Benefits Of Intermittent Fasting On A Keto Diet

Benefits Of Intermittent Fasting On A Keto Diet


Intermittent fasting is a recent and widely popular practice, especially in weight loss and health communities. The same can be said of all the benefits of the ketogenic diet.

Intermittent fasting is an eating method that cycles between calorie restriction, or fasting, and normal food consumption during a specific time period.

Is it possible to combine the two? Yes, adding intermittent fasting to your ketogenic diet can be a recipe for success.

Benefits Of Intermittent Fasting On The Keto Diet

  • Accelerates Weight Loss.  Combining intermittent fasting with the keto diet creates an even smaller eating window, which allows your body to use the food you’re eating purely as fuel, without feeling hungry or deprived.

  • Helps You Enter Ketosis Sooner. Since you’re already restricting your body’s primary fuel source on the keto diet, adding a fasting window can kickstart your body into ketosis sooner. You’ve already had a brief intro to fasting on the keto diet, so you may find it easier to fast for longer periods of time.

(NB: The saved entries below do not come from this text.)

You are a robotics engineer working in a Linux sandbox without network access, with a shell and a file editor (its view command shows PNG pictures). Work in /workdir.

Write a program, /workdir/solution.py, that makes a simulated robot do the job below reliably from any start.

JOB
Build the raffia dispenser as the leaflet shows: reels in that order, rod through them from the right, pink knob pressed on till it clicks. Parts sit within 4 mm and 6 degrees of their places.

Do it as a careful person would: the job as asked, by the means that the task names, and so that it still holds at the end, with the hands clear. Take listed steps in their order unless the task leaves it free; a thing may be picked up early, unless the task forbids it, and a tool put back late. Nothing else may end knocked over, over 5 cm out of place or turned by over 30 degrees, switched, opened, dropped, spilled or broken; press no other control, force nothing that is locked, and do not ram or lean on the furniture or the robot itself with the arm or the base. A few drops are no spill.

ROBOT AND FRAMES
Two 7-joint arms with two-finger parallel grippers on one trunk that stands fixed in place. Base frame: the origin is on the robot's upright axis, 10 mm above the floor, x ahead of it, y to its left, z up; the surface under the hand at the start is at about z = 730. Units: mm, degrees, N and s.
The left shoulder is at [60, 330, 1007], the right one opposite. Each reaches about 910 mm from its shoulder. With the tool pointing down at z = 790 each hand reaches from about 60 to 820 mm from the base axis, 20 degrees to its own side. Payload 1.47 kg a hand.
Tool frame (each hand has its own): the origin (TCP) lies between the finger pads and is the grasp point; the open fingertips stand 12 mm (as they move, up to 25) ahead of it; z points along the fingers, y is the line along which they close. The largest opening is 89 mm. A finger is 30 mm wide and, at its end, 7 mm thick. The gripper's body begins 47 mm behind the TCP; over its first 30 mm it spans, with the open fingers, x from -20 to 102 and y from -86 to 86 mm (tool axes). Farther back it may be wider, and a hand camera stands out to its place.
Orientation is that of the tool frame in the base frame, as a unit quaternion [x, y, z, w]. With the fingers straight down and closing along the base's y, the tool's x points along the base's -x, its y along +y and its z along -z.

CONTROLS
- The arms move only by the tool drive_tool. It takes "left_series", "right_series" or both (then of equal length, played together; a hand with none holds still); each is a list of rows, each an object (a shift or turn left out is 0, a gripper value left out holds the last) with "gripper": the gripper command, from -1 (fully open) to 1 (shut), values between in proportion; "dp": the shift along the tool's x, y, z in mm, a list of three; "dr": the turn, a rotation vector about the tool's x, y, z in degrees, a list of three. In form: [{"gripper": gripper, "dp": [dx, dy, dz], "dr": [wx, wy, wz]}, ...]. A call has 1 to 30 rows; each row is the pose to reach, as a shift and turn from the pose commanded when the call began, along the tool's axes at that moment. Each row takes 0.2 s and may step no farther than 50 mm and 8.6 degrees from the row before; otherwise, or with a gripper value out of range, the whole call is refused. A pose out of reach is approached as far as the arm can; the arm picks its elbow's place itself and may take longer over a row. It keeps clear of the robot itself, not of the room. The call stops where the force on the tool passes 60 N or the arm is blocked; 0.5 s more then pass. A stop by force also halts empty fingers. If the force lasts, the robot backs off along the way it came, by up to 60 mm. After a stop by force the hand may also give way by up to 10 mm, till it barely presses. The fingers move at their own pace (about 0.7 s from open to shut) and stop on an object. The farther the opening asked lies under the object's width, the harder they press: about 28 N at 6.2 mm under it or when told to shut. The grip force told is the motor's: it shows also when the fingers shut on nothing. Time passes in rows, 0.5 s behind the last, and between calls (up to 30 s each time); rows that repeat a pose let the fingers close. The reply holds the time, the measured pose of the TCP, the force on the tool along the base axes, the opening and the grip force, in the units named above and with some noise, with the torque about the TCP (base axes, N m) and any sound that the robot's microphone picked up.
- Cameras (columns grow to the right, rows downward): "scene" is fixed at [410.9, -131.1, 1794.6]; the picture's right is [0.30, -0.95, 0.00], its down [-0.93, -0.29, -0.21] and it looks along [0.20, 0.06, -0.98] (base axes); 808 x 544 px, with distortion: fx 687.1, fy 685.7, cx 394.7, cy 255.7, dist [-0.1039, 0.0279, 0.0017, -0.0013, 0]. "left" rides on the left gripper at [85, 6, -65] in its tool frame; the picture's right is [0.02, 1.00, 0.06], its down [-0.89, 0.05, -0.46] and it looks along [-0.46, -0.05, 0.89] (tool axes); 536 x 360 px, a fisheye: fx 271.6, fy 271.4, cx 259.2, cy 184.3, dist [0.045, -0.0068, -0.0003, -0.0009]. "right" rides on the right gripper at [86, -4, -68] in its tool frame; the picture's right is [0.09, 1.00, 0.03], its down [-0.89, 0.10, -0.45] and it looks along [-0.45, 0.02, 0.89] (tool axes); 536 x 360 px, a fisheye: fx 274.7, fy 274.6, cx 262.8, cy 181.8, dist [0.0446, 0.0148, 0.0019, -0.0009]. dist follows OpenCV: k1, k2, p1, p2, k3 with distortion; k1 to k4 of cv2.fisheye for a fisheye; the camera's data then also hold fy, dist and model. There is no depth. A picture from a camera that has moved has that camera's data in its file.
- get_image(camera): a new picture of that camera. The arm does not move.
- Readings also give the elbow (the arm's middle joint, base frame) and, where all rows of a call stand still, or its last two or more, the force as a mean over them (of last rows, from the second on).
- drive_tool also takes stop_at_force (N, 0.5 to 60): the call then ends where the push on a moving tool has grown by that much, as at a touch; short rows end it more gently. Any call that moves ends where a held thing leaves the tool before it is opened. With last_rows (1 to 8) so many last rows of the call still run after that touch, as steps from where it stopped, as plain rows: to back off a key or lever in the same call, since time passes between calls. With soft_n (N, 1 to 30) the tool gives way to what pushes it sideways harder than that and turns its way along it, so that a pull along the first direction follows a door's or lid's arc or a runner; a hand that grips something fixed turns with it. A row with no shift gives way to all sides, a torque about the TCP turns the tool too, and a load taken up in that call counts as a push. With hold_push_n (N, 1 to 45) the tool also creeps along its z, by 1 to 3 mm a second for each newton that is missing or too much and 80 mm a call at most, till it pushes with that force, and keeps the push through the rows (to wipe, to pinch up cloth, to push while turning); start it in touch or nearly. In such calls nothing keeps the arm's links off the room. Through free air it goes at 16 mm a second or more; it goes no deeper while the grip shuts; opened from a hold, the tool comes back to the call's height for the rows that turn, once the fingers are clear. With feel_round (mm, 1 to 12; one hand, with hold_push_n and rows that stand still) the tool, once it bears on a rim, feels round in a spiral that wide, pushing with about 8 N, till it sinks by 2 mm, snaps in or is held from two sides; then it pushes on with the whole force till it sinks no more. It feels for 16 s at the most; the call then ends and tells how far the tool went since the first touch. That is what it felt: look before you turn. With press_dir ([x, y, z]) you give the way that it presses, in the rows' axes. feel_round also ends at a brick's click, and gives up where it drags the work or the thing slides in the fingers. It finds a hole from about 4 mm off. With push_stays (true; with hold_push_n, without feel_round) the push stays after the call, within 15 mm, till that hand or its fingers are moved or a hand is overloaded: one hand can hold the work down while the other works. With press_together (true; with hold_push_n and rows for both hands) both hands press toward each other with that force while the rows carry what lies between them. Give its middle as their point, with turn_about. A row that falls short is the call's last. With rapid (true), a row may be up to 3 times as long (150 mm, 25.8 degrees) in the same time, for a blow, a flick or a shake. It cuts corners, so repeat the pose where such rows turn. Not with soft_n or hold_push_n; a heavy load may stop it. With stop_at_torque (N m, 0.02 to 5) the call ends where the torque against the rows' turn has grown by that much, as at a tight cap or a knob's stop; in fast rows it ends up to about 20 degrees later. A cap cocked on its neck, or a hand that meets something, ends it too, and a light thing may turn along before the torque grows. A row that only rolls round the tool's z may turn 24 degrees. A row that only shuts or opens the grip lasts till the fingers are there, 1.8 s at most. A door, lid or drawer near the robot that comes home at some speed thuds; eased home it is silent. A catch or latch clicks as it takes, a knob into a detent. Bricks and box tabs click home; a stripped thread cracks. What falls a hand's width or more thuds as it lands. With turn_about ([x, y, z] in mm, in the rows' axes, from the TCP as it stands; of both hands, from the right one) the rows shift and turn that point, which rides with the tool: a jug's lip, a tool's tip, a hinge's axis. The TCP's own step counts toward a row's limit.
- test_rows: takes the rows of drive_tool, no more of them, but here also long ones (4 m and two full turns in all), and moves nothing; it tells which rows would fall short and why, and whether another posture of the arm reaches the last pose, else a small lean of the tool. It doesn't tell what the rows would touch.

  • Helps You Avoid The Side Effects Of Ketosis. If you’re completely new to ketosis or getting back into it, beginning with intermittent fasting can help you avoid some common uncomfortable side effects, such as the keto flu, that come from depleting glucose stores and switching to ketones.

  • Helps Stabilize Blood Sugar. Someone eating a standard diet might experience trouble with stabilizing blood sugar with intermittent fasting, but eating a ketogenic diet lets you avoid them by staying in ketosis even when you’re eating. Alternating between glucose and ketones for energy can lead to spikes in blood sugar, leading to brain fog, mood swings, low energy, and other not-so-fun side effects.

  • Helps With Inflammation. Intermittent fasting is like a broad-spectrum upgrade for your body. Intermittent fasting decreases oxidative stress and body-wide inflammation markers. Inflammation is one of the biggest drivers of poor performance, aging, and disease.

Types Of Intermittent Fasting

  1. The 16/8 Method: The most popular type of intermittent fast, the 16-hour fast encourages you to eat all of your meals in an 8-hour window, such as noon to 8 pm.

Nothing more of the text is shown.